Kathryn Swan (born November 9, 1950) is an American politician. She has been a Republican member of the Missouri House of Representatives since 2013. Because of term limits she is not eligible to run for reelection in 2020, and she said she will run for an open senate seat being vacated by senator Wayne Wallingford.

==Education and personal life==
Swan graduated from Central High School in Cape Girardeau, after which she earned a B.S in nursing from Southeast Missouri State University. As a nurse she has worked in a variety of areas including progressive care, employee health, infection control, administrative supervision, and as a clinical instructor. Swan is the president of JCS Wireless, a small wireless communications company with offices in Cape Girardeau, Perryville, Missouri and Chester, Illinois.

Swan is married to Reg Swan and she has two children, Regan and Maria.

==Political positions==
===Education===
In 2018, Swan proposed house bill HB1665 to allow high schools to temporarily hire professionals without an education degree but with a bachelor's degree in their subject area. Under this new visiting scholars program, a teacher can be hired for one year, with an option to renew for two more years. With only three no votes in the house and one no vote in the senate, the new law was signed by governor Eric Greitens on June 1, 2018.

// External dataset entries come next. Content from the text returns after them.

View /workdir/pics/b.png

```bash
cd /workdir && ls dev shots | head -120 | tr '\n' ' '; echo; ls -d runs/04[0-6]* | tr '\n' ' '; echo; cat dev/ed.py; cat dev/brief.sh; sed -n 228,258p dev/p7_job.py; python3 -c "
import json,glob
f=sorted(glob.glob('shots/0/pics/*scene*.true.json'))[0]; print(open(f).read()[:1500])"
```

===Families and children===
In 2018, Swan proposed house bill HB1667 to established a rebuttable legal presumption of shared parenting after divorce or separation. With this bill, except in situations of child neglect or abuse children would spend equal or near equal parenting times with their mother and father. The bill passed the house with a vote of 137 to 7; it passed the senate committee, but was filibustered in the Senate. Swan reintroduced the bill in 2019, under the new name of HB229.